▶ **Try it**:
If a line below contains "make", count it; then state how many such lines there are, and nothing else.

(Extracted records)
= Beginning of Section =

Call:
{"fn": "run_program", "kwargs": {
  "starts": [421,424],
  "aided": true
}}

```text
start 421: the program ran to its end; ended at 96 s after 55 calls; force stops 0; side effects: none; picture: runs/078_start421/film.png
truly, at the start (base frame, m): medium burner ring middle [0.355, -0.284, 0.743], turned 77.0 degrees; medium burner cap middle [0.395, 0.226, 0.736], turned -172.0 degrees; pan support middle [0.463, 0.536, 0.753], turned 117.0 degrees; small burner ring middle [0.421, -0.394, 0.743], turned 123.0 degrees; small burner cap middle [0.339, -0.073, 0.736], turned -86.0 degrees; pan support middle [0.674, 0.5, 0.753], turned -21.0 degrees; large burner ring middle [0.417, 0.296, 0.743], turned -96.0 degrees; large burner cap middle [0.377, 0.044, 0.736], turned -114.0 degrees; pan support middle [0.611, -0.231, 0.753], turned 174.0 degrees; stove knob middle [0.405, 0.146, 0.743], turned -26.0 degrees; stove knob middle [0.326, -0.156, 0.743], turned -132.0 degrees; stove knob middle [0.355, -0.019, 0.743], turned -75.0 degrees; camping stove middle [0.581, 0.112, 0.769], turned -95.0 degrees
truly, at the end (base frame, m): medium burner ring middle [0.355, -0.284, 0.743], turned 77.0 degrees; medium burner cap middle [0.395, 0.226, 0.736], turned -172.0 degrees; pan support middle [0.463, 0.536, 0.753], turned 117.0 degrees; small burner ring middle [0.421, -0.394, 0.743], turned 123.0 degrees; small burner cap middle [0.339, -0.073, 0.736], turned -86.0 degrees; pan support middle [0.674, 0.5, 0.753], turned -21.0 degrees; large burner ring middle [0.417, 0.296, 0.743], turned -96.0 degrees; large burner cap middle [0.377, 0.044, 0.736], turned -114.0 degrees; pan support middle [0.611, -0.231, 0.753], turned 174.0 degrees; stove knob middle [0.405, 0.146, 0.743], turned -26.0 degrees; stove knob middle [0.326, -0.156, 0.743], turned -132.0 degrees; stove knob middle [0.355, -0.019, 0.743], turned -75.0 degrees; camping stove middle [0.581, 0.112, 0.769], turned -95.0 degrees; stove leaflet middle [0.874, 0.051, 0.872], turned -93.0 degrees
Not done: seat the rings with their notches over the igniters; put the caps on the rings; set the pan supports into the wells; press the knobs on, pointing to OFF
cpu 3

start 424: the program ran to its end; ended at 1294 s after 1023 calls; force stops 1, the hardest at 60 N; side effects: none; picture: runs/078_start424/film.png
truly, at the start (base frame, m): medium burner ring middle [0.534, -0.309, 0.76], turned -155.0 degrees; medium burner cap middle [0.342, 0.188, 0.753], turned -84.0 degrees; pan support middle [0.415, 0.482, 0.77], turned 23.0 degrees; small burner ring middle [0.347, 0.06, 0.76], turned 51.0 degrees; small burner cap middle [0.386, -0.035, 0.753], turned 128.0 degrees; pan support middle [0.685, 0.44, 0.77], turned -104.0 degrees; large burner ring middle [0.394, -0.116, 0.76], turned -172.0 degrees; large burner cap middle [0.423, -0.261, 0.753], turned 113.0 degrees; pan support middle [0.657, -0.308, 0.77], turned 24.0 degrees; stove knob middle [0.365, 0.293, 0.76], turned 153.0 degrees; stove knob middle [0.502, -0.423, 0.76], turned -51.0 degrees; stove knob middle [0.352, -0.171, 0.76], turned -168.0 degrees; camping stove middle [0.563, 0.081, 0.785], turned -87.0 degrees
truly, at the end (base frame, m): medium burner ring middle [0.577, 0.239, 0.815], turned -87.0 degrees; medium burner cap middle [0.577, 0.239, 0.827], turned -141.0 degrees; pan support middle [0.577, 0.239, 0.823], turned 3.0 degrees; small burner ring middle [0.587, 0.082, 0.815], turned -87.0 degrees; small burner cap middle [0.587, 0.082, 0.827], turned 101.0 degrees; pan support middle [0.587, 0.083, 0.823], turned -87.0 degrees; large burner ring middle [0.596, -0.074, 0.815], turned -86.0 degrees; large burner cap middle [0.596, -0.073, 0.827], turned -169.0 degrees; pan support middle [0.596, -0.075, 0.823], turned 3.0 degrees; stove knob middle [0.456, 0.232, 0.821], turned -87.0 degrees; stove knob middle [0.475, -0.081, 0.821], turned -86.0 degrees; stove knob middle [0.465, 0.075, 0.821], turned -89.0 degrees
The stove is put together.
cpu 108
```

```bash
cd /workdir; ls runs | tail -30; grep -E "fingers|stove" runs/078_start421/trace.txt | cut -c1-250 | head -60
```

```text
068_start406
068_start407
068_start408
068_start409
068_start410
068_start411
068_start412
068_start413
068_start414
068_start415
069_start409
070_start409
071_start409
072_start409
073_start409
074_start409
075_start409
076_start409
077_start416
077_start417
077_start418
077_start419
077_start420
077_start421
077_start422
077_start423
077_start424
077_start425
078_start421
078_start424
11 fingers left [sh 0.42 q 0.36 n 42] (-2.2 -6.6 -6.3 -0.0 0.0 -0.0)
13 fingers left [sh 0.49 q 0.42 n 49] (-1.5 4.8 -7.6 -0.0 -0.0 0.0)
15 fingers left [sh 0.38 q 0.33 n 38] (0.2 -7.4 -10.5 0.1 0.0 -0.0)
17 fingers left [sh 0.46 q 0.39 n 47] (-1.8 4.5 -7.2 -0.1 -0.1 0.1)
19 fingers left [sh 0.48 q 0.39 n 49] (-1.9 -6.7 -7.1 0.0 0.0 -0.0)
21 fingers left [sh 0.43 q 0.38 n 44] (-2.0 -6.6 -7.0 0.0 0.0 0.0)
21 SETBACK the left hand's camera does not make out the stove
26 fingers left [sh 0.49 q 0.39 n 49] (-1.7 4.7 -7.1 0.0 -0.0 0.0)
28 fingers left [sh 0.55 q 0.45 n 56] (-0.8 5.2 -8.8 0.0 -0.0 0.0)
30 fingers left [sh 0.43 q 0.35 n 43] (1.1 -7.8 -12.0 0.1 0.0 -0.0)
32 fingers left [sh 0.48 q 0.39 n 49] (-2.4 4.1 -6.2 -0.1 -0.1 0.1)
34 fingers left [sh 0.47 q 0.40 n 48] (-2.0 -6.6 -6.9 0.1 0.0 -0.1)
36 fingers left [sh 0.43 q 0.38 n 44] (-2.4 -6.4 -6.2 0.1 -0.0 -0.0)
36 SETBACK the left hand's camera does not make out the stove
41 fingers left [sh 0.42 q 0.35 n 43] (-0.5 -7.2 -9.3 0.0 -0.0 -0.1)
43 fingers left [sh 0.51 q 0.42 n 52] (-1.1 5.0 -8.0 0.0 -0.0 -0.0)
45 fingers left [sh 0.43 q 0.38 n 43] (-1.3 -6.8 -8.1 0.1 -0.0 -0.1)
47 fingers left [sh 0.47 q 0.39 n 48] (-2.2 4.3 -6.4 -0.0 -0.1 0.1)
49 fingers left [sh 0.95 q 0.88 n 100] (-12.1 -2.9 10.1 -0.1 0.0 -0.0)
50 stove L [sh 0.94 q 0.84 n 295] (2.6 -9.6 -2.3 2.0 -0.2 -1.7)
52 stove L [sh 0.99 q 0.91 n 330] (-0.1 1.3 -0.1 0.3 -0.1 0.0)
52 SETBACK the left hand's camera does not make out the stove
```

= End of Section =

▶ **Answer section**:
3